Last week, the National Aeronautics and Space Administration (NASA) announced that the first all-female spacewalk would take place on Friday, March 29. But earlier this week, the agency announced it had to change course.

According to a Monday press release, NASA’s all-female spacewalk was disbanded due to a lack of medium-size spacesuits that were space-ready. One of the female astronauts, Anne McClain, had previously trained in both medium and large spacesuits, but on a recent spacewalk, determined that the medium would fit her best. The medium-sized suit is also what her fellow astronaut Christina Koch wears, and NASA only has one medium suit prepped for the atmospheric elements of space aboard the International Space Station (ISS).

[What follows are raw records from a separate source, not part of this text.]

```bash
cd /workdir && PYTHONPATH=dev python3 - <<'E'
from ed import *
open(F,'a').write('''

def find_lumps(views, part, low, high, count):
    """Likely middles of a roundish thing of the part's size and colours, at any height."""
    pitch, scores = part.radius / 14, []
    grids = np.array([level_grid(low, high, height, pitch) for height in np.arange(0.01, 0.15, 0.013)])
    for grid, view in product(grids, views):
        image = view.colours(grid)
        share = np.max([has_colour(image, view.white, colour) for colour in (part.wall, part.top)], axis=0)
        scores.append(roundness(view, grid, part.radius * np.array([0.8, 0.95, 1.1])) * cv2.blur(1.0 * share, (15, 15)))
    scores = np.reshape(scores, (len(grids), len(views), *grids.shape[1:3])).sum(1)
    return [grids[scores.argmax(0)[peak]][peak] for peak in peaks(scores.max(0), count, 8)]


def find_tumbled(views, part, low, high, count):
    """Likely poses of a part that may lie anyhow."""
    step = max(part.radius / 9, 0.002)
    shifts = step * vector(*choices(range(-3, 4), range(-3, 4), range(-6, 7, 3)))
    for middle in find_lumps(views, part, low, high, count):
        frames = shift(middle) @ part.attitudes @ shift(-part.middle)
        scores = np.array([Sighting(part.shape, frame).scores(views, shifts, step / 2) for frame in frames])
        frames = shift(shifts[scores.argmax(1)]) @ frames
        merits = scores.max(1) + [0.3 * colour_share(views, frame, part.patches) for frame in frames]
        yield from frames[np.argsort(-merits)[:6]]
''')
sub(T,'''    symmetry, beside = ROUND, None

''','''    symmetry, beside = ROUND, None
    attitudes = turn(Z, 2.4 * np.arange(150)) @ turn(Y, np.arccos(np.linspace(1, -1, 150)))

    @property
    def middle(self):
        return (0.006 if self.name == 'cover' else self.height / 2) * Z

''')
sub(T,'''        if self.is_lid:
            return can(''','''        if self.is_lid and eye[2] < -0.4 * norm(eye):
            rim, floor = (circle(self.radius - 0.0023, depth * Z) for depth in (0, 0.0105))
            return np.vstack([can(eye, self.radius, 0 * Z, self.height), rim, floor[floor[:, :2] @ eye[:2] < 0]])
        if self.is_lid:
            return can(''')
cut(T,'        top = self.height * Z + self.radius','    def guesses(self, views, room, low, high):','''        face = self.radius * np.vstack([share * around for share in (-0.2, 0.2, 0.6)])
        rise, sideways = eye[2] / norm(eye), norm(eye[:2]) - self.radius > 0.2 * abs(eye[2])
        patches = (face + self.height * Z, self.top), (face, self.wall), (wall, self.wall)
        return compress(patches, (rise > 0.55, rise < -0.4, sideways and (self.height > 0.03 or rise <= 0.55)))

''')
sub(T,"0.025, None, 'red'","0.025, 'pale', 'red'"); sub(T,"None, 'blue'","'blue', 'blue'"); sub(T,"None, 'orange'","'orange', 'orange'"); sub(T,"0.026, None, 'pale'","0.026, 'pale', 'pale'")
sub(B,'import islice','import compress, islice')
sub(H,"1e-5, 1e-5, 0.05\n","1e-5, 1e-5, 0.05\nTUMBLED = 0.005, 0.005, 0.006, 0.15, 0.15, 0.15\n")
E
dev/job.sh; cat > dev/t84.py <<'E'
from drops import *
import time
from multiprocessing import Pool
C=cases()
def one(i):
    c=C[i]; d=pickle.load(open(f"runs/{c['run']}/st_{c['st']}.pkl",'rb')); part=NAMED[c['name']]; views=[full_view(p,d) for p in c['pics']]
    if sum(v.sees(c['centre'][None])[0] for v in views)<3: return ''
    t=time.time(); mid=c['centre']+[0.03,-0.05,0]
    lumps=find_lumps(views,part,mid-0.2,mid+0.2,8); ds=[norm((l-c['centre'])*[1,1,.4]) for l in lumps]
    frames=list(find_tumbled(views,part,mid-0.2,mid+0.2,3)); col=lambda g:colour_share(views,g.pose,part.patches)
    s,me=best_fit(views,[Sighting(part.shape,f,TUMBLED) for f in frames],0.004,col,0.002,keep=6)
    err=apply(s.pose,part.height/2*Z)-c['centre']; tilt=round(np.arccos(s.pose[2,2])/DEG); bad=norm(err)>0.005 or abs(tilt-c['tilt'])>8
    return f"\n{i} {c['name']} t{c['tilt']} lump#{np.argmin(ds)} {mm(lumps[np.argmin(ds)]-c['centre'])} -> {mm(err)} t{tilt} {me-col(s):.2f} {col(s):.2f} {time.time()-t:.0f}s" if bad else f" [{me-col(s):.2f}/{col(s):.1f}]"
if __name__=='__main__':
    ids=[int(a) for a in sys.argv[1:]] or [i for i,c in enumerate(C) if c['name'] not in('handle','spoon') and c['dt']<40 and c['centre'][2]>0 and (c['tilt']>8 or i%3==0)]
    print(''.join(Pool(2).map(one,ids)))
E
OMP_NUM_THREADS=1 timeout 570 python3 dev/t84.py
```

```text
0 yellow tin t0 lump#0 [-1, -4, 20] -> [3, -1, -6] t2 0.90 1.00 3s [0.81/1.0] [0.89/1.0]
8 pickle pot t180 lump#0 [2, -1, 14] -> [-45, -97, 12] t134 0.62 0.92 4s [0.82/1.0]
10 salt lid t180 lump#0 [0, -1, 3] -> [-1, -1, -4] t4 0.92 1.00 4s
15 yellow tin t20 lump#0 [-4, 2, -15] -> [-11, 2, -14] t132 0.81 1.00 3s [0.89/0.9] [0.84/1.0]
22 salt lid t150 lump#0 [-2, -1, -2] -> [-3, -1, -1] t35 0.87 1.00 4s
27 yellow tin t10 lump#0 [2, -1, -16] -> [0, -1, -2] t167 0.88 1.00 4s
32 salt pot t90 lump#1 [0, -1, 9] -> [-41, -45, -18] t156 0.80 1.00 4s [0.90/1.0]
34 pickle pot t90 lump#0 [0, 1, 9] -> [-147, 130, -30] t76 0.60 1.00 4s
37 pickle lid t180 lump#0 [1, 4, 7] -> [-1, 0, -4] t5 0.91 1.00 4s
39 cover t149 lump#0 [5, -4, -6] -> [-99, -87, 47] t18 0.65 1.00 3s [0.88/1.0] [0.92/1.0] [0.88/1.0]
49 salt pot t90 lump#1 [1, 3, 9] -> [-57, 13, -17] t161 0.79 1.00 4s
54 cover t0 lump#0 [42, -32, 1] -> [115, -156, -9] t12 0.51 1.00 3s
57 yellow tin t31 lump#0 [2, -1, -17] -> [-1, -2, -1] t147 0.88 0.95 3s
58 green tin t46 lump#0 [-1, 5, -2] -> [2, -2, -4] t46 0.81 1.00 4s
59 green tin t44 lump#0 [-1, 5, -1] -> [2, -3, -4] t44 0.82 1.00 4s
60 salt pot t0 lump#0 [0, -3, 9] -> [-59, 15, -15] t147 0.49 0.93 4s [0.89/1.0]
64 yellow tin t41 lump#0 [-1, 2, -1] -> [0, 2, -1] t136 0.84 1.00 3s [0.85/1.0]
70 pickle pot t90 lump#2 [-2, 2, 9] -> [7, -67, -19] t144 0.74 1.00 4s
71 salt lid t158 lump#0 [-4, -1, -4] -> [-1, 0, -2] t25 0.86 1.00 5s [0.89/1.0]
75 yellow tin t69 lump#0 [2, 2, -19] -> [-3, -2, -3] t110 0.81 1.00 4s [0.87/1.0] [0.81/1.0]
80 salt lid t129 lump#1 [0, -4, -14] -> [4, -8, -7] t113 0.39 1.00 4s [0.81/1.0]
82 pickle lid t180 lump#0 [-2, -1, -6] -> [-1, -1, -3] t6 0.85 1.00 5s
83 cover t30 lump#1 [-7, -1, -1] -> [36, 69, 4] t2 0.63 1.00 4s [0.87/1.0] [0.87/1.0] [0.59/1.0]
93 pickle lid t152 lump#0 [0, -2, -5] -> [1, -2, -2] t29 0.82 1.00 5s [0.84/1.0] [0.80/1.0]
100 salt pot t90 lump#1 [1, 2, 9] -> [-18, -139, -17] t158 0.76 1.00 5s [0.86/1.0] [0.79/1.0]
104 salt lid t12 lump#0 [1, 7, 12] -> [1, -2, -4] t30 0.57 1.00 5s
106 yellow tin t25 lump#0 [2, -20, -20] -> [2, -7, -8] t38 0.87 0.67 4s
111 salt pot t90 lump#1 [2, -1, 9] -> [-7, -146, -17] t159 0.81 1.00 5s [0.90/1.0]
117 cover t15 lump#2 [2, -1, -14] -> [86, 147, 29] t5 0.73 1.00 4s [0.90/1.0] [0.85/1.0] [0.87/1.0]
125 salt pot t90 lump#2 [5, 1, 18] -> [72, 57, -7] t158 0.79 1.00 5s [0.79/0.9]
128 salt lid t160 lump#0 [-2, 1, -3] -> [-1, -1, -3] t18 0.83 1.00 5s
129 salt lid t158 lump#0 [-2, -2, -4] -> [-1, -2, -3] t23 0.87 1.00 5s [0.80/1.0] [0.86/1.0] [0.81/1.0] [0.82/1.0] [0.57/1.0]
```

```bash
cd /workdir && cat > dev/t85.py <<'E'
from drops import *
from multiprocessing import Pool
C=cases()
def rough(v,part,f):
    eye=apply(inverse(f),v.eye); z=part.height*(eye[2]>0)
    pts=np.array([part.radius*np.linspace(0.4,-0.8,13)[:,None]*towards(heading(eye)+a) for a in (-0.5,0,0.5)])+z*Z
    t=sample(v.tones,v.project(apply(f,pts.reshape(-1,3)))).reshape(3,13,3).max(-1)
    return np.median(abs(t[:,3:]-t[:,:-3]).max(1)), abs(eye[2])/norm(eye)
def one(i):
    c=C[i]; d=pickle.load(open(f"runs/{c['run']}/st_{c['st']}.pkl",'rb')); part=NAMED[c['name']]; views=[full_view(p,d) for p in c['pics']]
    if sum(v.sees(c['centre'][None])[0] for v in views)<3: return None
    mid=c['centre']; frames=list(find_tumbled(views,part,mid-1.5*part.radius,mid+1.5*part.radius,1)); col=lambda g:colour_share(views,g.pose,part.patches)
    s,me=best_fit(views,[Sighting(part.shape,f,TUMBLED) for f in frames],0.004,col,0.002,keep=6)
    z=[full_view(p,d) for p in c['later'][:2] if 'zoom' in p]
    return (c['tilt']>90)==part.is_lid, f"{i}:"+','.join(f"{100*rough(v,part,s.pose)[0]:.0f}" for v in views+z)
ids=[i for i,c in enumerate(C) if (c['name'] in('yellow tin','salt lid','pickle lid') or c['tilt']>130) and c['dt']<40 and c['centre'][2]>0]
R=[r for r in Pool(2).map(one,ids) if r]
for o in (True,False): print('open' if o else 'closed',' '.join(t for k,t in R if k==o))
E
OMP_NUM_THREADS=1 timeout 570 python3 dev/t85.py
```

Despite the storm of outrage and disappointment on Twitter and across the internet, Friday’s mission—which is to upgrade the ISS power system—will continue. The all women-led launch, which would’ve included the astronauts, flight controller, and flight director, will now have one less female, and one male astronaut, with astronaut Nick Hague replacing McClain, who is now scheduled for the next mission on April 8.

In honor of Women’s History Month—and what would’ve been a really cool moment in herstory—we’re taking a look at Colorado’s badass female astronauts anyway. From the high altitude of Colorado to the higher altitude of the International Space Station, these women have helped shaped NASA.

Ret. Lieutenant General Susan Helms

Susan Helms. Photo courtesy of NASA

Susan Helms was born in North Carolina, but attended the Air Force Academy in Colorado Springs during their first women-inclusive class in 1980. She holds degrees in aeronautical engineering, aeronautics, and astronautics, and has logged 211 days in space. Helms was the first military woman in space, the first woman to serve on the ISS, the first female commander at Cape Canaveral Air Force Station, and holds the current record for longest singular spacewalk (8 hours and 56 minutes). After her time at NASA, Helms served at the U.S. Air Force Space Command in Colorado Springs, and in 2018, she was inducted into the Colorado Women’s Hall of Fame.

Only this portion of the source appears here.